HEALTHCARE

MoH must resolve looming doctors' strike

In Summary

•The ministry in essence wants a licence to treat doctors shoddily confident that doctors are the mercy of ministry bureaucrats

• Ministry of Health officials, representatives of counties and the union, have failed to reach an agreement ever since the union reported a dispute in November 2021.

Health CS Susan Nakhumicha.
HEALTH SERVICES: Health CS Susan Nakhumicha.
Image: MOH/TWITTER

Every civilised society is judged by the way it manages its health services.

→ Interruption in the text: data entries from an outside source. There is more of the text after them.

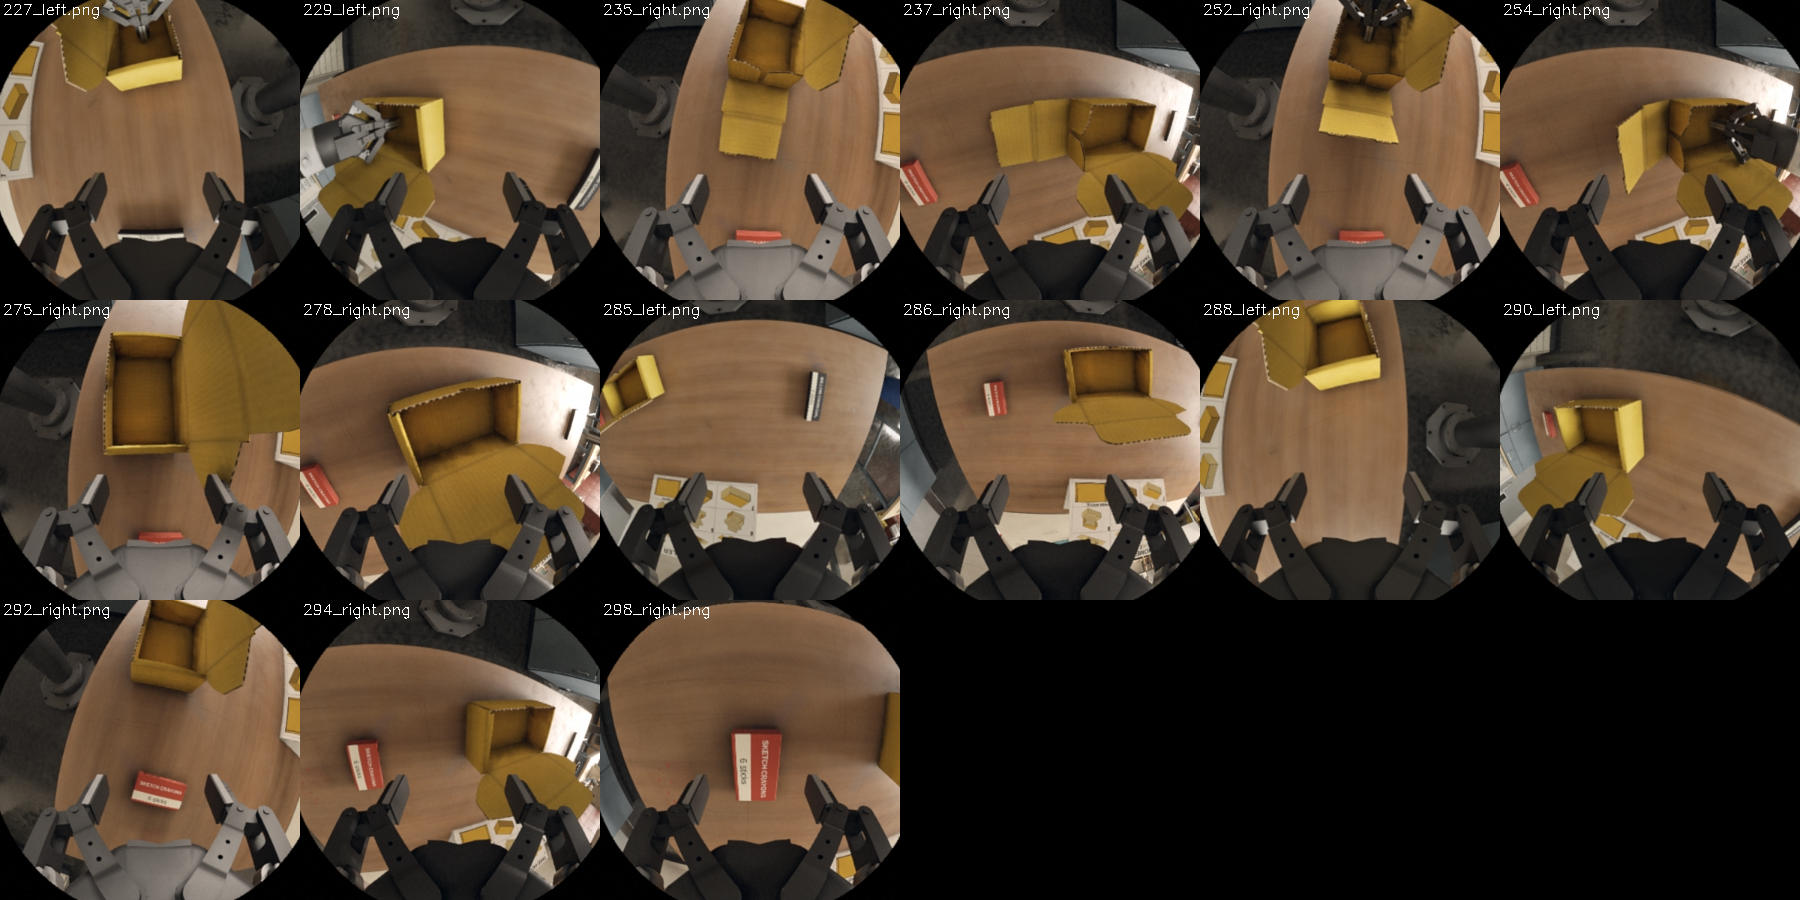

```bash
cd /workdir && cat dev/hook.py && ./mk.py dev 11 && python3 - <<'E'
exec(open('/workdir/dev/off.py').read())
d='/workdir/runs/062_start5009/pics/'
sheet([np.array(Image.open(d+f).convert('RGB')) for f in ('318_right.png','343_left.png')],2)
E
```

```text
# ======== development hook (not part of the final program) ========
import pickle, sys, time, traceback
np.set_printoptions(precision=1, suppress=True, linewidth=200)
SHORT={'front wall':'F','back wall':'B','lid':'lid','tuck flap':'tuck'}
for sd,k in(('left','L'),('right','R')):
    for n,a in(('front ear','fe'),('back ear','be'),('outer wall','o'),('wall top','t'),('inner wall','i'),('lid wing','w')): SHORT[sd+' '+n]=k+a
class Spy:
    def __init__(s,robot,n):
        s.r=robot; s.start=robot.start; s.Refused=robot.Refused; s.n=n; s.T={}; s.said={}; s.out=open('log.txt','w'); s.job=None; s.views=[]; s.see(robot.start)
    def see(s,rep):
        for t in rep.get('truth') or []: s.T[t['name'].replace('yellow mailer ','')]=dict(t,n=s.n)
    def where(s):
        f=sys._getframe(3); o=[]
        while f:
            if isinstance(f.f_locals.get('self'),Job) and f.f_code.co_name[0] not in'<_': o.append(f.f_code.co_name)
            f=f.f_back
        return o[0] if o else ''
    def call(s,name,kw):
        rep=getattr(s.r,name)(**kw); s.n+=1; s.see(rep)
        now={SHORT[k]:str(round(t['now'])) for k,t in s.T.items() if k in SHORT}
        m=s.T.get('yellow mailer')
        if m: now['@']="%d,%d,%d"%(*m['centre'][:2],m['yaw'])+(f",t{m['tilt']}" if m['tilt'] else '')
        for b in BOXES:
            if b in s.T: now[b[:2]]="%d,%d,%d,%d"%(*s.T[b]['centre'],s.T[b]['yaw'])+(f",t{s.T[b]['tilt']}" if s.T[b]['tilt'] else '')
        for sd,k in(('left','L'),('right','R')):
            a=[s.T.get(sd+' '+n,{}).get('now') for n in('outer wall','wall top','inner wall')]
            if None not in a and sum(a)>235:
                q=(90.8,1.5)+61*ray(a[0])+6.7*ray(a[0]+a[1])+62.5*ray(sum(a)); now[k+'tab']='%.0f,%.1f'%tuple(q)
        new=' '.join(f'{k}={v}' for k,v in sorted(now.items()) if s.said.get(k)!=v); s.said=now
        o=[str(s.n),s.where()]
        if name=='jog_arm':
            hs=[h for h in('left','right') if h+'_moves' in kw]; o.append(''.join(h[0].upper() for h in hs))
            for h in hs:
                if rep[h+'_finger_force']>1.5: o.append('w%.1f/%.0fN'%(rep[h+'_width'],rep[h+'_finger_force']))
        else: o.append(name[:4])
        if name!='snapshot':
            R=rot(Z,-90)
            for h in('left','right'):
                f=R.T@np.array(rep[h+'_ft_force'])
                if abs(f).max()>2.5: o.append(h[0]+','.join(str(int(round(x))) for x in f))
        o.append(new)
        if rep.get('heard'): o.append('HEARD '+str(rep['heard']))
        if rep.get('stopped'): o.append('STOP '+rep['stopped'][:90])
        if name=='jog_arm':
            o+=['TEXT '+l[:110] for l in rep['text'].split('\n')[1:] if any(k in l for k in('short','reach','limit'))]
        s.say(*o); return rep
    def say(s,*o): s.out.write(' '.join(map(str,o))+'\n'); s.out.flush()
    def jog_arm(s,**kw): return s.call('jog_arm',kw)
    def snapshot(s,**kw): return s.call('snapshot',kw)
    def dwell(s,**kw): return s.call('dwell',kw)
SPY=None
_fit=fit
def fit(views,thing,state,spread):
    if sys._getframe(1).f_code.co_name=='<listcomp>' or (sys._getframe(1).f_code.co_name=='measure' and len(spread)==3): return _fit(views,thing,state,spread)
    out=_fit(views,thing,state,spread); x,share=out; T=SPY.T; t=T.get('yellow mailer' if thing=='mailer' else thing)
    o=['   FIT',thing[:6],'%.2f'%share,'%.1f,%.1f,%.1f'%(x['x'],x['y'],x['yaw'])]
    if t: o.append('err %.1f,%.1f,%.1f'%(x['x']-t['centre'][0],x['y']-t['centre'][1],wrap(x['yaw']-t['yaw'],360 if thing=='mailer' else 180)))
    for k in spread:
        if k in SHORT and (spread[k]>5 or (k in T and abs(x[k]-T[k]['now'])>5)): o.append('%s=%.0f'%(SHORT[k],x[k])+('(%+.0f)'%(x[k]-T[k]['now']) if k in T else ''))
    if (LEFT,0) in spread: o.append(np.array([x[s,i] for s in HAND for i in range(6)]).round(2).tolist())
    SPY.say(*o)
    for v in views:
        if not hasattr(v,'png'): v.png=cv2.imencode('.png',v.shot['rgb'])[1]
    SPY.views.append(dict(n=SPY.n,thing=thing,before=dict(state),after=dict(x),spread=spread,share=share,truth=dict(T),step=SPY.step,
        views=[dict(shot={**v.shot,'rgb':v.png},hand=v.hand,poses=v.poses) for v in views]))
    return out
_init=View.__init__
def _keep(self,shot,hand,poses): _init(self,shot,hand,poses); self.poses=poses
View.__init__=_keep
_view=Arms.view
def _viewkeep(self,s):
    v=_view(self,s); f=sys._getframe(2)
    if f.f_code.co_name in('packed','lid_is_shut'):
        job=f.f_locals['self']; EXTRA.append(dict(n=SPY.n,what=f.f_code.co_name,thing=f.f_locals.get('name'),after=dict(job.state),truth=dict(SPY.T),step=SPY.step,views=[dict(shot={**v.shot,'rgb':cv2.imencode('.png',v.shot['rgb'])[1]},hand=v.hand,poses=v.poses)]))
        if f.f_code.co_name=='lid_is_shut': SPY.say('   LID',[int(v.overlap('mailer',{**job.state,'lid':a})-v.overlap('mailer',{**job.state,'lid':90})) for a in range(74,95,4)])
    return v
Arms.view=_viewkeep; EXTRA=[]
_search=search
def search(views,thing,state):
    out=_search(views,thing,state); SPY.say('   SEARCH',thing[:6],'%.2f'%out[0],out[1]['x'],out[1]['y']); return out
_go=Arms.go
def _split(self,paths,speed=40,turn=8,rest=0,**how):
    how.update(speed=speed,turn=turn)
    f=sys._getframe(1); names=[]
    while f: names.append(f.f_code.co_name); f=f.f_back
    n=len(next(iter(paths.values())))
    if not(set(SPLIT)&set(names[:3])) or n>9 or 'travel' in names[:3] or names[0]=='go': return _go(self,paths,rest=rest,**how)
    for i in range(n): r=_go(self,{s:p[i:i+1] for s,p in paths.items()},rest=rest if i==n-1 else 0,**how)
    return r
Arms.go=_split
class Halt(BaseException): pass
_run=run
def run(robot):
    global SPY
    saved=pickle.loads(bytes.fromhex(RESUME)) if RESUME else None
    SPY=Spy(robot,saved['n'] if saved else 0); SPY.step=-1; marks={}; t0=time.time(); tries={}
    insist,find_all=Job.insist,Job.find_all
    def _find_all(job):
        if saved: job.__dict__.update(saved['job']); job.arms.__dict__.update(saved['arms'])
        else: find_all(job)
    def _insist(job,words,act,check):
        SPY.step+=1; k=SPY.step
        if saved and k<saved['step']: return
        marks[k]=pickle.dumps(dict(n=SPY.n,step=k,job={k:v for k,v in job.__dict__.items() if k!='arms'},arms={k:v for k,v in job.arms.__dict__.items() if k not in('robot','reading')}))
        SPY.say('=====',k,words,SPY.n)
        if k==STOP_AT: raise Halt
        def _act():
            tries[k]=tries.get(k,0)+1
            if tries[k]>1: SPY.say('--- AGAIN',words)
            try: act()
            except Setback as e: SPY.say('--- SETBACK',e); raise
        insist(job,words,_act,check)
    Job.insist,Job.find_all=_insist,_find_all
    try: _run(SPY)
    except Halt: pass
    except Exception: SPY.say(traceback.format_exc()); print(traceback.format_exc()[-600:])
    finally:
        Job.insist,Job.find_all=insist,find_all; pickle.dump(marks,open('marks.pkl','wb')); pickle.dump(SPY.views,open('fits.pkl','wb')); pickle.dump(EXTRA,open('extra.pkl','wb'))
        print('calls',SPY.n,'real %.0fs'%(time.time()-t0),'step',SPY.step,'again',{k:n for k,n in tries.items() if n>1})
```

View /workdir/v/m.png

The Ministry of Health should make every effort possible to avert a looming strike the doctors union has announced.

Ministry of Health officials, representatives of counties and the union, have failed to reach an agreement ever since the union reported a dispute in November 2021.

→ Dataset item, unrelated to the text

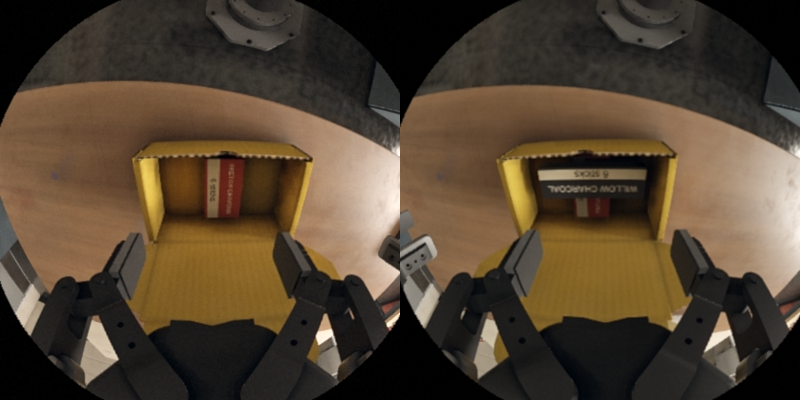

A high level meeting between the parties, held in early January 2023, resolved that a pay dispute dating back to a 2017-2021 deal be completed by early March and the negotiations for new perks for 2021-2025 be initiated in February. None of the issues agreed have been resolved.

The team also agreed intern doctors (fresh graduates from university) be absorbed and compensated. That too is pending.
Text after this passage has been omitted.